Climbers from Go-up, a climbing gym in the south of Lebanon, drove all the way to Beirut and helped with the efforts to salvage equipment from the wreckage. U-rock, another climbing gym in the Matn District (North of Beirut), sought to raise funds for Flyp by organizing outdoor events. Further, a crowdfunding GoFundMe campaign was launched on August 15 by a small group of climbers who trained and worked at Flyp. Local climbers quickly reached out to friends abroad, gyms, equipment brands and foreign climbing associations.
Professional climber Sam Elias played an active role from the start in the crowdfunding campaign, making sure Beirut climbers were heard, posting about the disaster extensively, and generating donations through designing and selling t-shirts. Soon enough word got to other professional climbers, who in turn started posting about it. For example, Conrad Anker commented on one of Elias’ posts, ‘‘If climbing and the community that makes it special means something to you, please consider a donation for the Beirut climbing gym.”

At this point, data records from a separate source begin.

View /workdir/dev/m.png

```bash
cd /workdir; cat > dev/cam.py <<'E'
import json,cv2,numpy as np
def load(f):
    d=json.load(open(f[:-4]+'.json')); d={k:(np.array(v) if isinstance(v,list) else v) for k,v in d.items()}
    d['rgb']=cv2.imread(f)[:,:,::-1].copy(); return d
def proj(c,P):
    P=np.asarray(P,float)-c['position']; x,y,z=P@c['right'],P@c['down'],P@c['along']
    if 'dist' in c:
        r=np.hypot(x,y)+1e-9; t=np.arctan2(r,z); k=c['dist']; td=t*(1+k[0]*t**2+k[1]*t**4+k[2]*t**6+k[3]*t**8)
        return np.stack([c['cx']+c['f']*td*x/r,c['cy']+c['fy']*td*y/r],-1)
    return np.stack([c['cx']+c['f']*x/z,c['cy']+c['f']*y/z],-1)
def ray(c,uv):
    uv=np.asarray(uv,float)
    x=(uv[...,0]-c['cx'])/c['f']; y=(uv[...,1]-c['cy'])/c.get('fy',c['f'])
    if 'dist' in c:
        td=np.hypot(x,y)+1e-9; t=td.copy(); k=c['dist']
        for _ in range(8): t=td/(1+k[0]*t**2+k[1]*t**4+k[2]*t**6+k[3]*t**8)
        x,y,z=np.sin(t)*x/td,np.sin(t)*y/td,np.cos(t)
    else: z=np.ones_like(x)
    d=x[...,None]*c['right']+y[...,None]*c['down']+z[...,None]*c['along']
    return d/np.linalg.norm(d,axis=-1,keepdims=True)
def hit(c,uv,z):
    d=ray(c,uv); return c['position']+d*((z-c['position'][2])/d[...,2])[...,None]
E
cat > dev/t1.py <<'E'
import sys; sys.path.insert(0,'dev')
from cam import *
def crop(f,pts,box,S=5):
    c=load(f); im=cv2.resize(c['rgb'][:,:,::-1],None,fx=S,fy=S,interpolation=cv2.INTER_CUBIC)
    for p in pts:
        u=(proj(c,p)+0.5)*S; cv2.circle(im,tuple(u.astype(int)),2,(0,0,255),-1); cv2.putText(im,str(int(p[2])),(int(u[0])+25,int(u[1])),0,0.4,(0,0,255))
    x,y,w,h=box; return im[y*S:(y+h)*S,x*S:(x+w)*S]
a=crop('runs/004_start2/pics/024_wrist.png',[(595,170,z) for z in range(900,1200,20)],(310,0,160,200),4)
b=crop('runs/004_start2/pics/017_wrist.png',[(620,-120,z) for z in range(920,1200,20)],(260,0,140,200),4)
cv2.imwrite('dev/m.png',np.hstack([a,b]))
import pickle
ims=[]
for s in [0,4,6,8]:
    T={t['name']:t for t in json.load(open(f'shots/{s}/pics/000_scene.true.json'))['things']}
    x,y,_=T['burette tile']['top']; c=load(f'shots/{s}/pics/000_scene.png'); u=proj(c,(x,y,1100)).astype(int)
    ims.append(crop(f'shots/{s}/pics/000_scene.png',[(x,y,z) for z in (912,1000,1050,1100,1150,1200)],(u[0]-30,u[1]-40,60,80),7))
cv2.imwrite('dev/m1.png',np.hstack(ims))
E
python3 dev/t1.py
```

The support has been invaluable, but Flyp and the climbers of Lebanon still need help and more funds to rebuild.
Diala Sammakieh is determined to reopen Flyp as soon as possible and send a clear message of defiance to the ruling class that has been hindering everyday Lebanese peoples’ efforts to build and prosper in their own country.
“They can’t shake us, we are not going anywhere,” she said.
Feature image: Climbers working together to salvage holds from collapsed parts of the wall at Flyp after the blast in Beirut. Photo: Laura Karam.
Additional reporting from Georgia Dagher, policy researcher.